Doit-on vraiment être « noir et fier» ?

« Noir et fier ». Voilà trois mots, qui, prononcés successivement me laissent pensif depuis un moment. Je croise cette expression assez souvent ces derniers temps. Des blogs, comptes et sites sont drapés de cette nomination. C’est aussi quelque chose que j’ai eu l’occasion de lire plusieurs fois dans les commentaires de mes précédentes publications. L’idée de ceux qui ont mis sur pied ces espaces est sans doute de valoriser la peau noire ; et elle est louable. Le contenu de ces plateformes est hautement appréciable, et là n’est pas le sujet. Mais il y a en arrière-plan une stratégie défensive, un complexe d’infériorité trop évident, comme si l’on cherchait à se rassurer de quelque chose.

Ce qu’implique la fierté

Dans un contexte d’autodiscrimination (je parle bien d’auto-discrimination, parce que la discrimination des autres à notre égard ne devrait pas nous intéresser outre mesure), il faut rappeler ce que les Noirs ont fait et continuent à faire. Mais il ne faut pas le rappeler pour simplement s’en prévaloir. Sinon, l’on ne fait rien d’autre que de l’histoire statique. Il faut le rappeler pour s’en inspirer.

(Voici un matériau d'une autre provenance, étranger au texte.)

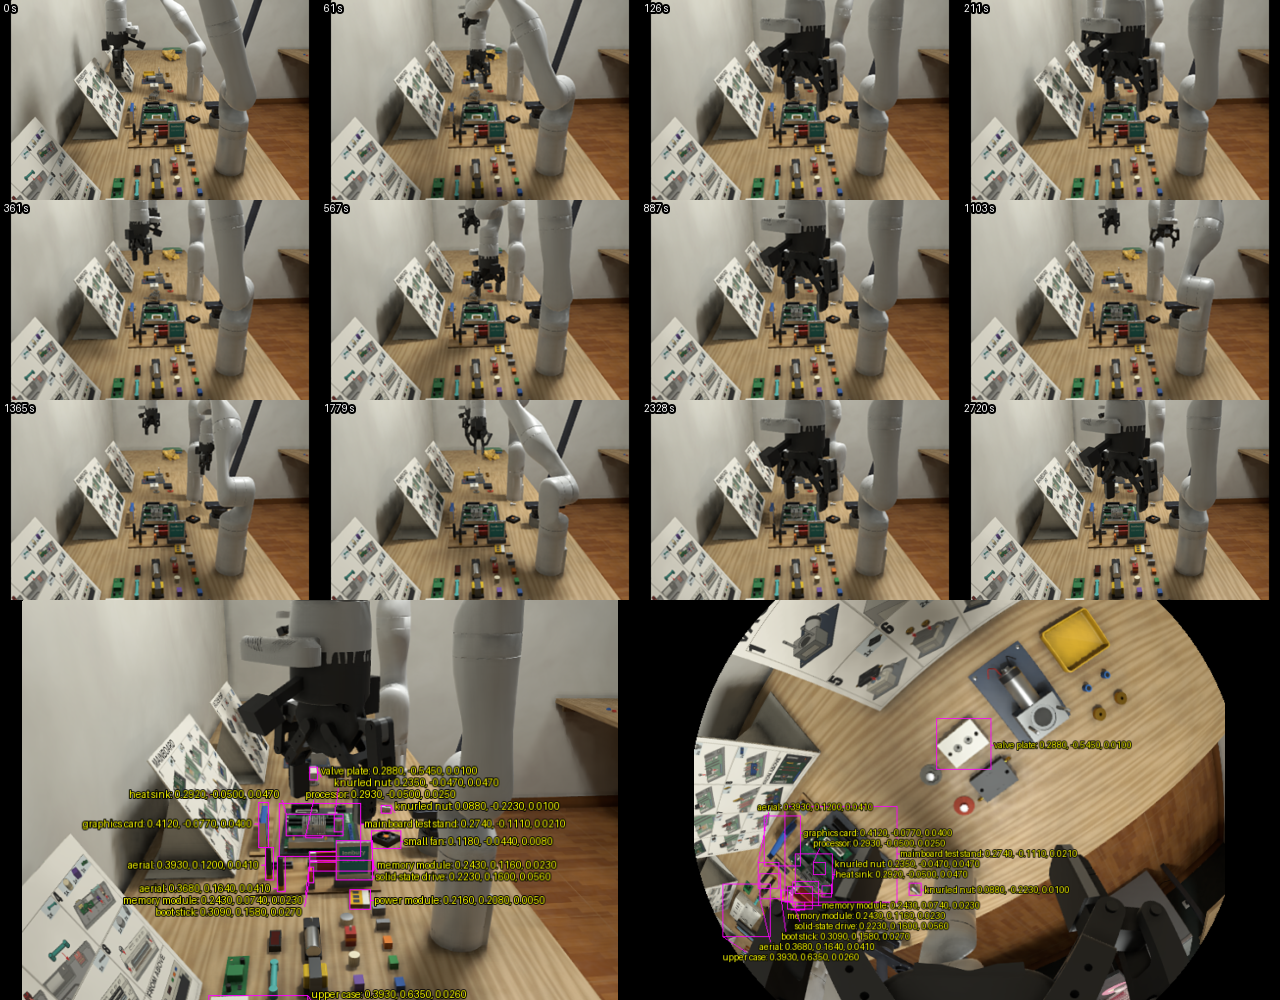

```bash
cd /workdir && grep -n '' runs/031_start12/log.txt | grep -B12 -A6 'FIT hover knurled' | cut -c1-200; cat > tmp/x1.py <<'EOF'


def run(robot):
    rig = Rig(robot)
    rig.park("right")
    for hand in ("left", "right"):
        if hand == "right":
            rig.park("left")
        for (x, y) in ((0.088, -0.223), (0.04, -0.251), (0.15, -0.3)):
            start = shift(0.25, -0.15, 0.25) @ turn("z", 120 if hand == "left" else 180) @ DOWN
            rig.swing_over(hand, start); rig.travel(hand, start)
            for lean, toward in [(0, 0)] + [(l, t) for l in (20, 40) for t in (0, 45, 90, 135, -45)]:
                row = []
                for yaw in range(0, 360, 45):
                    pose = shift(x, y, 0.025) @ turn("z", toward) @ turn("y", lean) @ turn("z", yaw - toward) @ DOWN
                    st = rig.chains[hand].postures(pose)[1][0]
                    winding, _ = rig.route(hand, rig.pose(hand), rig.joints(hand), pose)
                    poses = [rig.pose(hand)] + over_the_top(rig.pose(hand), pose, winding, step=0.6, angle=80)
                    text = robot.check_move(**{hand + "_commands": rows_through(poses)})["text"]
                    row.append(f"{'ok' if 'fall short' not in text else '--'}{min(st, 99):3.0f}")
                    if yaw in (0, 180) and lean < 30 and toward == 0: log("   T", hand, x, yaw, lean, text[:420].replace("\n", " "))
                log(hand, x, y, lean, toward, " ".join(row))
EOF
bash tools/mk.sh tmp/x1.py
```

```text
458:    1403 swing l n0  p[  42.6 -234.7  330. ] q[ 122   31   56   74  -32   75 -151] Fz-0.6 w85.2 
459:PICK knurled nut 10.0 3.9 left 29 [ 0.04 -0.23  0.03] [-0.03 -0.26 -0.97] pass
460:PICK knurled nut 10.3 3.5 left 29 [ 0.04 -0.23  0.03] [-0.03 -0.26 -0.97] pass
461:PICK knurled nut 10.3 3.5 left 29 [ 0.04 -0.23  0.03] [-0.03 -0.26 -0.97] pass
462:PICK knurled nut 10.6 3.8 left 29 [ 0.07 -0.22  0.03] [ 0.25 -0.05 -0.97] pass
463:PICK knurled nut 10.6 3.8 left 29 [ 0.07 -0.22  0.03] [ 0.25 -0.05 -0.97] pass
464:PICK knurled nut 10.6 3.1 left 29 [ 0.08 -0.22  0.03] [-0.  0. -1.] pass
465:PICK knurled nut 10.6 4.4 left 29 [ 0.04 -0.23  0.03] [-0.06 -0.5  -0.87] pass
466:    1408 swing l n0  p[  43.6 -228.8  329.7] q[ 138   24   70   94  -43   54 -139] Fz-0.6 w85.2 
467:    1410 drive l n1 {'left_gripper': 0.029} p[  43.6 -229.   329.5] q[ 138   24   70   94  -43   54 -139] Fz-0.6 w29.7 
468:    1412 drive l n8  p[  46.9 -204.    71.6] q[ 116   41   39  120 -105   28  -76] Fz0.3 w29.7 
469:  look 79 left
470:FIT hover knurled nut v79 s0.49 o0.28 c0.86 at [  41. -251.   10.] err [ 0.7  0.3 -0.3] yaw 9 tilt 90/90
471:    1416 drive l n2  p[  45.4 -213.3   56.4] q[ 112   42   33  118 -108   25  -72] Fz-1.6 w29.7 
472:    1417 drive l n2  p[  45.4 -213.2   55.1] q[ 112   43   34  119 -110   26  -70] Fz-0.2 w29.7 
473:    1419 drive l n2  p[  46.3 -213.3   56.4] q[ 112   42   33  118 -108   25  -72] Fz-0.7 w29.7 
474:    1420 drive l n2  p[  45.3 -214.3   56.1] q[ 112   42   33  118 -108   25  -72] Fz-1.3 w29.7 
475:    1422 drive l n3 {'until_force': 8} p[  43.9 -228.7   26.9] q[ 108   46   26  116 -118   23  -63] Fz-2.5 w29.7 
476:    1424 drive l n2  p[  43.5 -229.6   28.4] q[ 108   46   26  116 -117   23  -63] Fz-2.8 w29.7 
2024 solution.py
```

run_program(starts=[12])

Etre fier de quelque chose ou de quelqu’un, qu’est-ce que cela implique de façon pratique ? L’on peut être fier de ce que son enfant a accompli, dans la mesure où il est devenu avocat, styliste de renommée mondiale, acteur important… On peut être fier à un instant d’appartenir à une nation, parce que l’équipe nationale de football a remporté une compétition. On peut être fier de soi-même, parce que l’on a réussi à mener à bien un projet, à accroître sa clientèle, à obtenir son diplôme…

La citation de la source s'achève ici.